12. M. B bénéficiant de l'assistance d'un avocat commis d'office, il y a lieu de mettre à la charge de l'État la somme de 1 000 euros à verser à Me Gonultas, au titre des dispositions combinées de l'article L. 761-1 du code de justice administrative et de l'article 37 de la loi du 10 juillet 1991, sous réserve de sa renonciation à percevoir la part contributive de l'État à l'aide juridictionnelle.
D É C I D E :
Article 1er : L'arrêté du 2 janvier 2023 par lequel le préfet d'Ille-et-Vilaine a prononcé le transfert de M. B aux autorités suédoises est annulé.
Article 2 : L'arrêté du 2 janvier 2023 par lequel le préfet d'Ille-et-Vilaine a prononcé l'assignation à résidence de M. B pour une durée de quarante-cinq jours est annulé.
Article 3 : Il est enjoint au préfet d'Ille-et-Vilaine de mettre M. B en possession d'une attestation de demande d'asile lui permettant de présenter sa demande d'asile en France, dans un délai d'un mois.
Article 4 : L'État versera à Me Gonultas la somme de 1 000 euros en application des dispositions combinées de l'article L. 761-1 du code de justice administrative et de l'article 37 de la loi du 10 juillet 1991, sous réserve que ce conseil renonce à percevoir la somme correspondant à la part contributive de l'État à l'aide juridictionnelle.

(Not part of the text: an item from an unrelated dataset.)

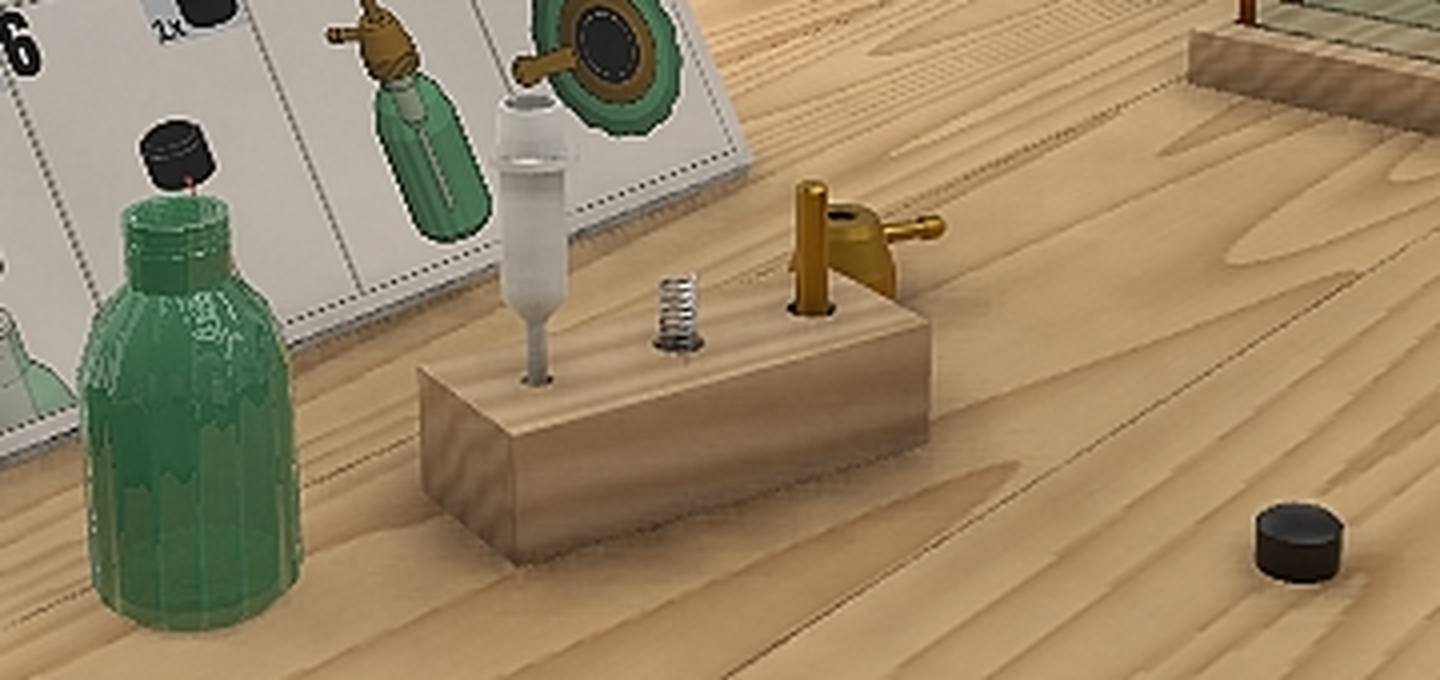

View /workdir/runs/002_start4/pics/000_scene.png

Article 5 : Le présent jugement sera notifié à M. A B, à Me Gonultas et au préfet d'Ille-et-Vilaine.
Rendu public par mise à disposition au greffe le 6 janvier 2023.
La magistrate désignée,
signé
L. C La greffière d'audience,
signé
A. Gauthier
La République mande et ordonne au préfet d'Ille-et-Vilaine en ce qui le concerne et à tous commissaires de justice à ce requis en ce qui concerne les voies de droit commun contre les parties privées, de pourvoir à l'exécution de la présente décision.